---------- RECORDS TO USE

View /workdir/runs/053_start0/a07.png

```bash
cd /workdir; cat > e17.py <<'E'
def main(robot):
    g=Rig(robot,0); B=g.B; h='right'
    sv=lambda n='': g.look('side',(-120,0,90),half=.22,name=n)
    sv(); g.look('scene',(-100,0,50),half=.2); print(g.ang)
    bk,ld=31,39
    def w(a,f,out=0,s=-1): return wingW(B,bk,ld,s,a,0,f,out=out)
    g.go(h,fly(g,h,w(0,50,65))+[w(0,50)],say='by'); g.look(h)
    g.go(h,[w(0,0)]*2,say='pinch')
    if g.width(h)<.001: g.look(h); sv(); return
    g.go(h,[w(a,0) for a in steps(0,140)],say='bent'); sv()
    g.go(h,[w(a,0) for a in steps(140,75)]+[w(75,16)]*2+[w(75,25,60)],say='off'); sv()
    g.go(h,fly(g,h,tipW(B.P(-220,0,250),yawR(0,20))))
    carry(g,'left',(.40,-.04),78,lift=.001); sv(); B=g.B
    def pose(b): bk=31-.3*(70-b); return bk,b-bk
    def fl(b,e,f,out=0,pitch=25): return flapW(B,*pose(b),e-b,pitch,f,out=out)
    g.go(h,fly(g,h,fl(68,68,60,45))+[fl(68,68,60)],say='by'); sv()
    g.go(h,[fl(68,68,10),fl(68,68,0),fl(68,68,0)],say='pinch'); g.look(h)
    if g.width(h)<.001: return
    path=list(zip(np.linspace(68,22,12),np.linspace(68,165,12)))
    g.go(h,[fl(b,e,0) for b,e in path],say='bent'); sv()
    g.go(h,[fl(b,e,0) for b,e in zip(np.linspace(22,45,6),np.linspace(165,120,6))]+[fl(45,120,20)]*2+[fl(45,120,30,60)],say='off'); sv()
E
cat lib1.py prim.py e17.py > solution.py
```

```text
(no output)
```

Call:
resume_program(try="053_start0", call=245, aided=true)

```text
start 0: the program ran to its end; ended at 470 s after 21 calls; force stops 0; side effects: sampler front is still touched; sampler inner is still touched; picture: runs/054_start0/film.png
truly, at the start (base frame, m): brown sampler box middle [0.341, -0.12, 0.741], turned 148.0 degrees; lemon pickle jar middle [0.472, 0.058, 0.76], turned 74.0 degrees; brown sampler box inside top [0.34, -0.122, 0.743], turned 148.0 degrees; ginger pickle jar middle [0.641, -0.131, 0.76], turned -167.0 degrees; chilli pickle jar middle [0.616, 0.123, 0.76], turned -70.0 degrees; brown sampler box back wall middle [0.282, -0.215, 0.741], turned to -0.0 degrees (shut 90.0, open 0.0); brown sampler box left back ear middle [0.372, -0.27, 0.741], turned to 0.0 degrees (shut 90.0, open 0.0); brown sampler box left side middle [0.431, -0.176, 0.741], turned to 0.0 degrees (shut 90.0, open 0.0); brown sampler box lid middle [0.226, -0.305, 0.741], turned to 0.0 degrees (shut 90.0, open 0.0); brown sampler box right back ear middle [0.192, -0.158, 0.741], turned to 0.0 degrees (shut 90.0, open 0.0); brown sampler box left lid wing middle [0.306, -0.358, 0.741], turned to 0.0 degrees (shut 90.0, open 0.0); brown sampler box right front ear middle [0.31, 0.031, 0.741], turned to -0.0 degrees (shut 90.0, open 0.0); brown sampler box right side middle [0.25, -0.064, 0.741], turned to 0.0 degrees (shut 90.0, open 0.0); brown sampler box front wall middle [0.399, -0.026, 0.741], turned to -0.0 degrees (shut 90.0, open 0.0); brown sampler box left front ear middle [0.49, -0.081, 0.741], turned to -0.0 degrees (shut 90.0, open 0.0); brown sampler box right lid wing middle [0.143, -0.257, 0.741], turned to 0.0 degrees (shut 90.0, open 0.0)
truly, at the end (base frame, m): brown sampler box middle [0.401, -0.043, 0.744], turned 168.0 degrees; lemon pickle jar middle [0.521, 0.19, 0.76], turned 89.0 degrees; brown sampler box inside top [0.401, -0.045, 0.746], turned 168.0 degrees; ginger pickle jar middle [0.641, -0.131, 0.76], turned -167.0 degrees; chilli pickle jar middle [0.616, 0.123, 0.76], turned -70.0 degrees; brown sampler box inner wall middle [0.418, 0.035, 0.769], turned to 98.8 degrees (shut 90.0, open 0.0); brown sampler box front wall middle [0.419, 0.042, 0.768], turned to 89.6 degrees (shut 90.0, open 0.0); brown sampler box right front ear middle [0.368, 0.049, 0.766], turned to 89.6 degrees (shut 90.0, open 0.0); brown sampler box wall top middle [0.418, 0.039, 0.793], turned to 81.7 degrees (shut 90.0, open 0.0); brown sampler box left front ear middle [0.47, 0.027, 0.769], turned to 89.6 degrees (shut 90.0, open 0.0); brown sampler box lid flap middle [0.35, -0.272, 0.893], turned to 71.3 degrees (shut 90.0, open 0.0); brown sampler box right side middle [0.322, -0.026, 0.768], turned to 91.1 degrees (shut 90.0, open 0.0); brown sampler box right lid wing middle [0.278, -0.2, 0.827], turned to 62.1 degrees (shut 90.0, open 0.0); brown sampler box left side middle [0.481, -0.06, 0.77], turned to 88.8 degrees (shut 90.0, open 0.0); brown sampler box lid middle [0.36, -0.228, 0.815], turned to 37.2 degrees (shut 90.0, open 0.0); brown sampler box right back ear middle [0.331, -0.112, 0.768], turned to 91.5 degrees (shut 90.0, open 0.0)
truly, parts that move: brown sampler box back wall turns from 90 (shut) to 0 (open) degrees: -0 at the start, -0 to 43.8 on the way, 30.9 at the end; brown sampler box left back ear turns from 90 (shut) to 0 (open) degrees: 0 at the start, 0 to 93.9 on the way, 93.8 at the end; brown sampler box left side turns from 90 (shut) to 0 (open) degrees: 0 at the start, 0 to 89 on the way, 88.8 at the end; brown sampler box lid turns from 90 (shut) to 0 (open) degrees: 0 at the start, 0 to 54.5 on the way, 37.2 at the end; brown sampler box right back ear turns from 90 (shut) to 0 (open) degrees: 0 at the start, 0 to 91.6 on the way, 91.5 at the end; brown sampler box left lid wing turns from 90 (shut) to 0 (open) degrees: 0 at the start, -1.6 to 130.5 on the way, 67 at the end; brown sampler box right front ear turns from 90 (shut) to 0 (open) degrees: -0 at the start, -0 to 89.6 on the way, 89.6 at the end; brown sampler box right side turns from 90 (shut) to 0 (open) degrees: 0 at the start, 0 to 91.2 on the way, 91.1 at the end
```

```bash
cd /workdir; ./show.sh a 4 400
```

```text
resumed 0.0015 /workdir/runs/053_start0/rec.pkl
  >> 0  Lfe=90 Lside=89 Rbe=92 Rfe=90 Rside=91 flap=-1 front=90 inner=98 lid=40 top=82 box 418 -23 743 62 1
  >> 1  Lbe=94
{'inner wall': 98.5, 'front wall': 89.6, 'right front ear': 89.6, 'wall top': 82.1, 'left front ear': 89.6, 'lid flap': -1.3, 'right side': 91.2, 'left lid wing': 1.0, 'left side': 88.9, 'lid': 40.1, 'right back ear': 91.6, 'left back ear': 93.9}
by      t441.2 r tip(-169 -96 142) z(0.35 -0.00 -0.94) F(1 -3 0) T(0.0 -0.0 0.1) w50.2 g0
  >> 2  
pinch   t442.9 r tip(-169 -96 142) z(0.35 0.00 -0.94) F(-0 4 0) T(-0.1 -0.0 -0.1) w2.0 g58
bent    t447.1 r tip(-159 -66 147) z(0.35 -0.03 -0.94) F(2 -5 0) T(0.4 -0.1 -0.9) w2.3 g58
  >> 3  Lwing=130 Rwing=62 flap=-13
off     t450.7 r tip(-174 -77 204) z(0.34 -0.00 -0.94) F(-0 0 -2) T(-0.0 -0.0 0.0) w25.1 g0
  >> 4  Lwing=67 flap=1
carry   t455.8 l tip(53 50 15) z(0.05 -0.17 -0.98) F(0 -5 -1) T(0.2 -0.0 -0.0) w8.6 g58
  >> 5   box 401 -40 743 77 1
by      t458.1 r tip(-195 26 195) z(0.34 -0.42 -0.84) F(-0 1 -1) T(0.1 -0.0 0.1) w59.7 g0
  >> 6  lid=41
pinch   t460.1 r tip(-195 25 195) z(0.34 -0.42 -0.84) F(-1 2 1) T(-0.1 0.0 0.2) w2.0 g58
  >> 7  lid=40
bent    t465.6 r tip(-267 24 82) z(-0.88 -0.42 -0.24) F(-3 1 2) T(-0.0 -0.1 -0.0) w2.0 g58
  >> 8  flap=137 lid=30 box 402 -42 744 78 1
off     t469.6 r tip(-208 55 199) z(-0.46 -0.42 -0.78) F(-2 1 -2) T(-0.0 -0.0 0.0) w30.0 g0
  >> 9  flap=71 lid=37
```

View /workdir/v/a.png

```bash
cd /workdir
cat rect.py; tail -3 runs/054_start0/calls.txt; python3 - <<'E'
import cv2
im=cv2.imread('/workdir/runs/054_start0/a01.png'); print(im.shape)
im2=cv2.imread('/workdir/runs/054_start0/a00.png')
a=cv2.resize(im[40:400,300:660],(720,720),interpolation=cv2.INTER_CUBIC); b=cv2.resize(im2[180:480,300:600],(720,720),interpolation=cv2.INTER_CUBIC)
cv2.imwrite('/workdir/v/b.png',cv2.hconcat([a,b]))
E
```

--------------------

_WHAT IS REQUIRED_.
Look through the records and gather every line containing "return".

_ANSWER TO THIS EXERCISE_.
    def w(a,f,out=0,s=-1): return wingW(B,bk,ld,s,a,0,f,out=out)
    if g.width(h)<.001: g.look(h); sv(); return
    def pose(b): bk=31-.3*(70-b); return bk,b-bk
    def fl(b,e,f,out=0,pitch=25): return flapW(B,*pose(b),e-b,pitch,f,out=out)
    if g.width(h)<.001: return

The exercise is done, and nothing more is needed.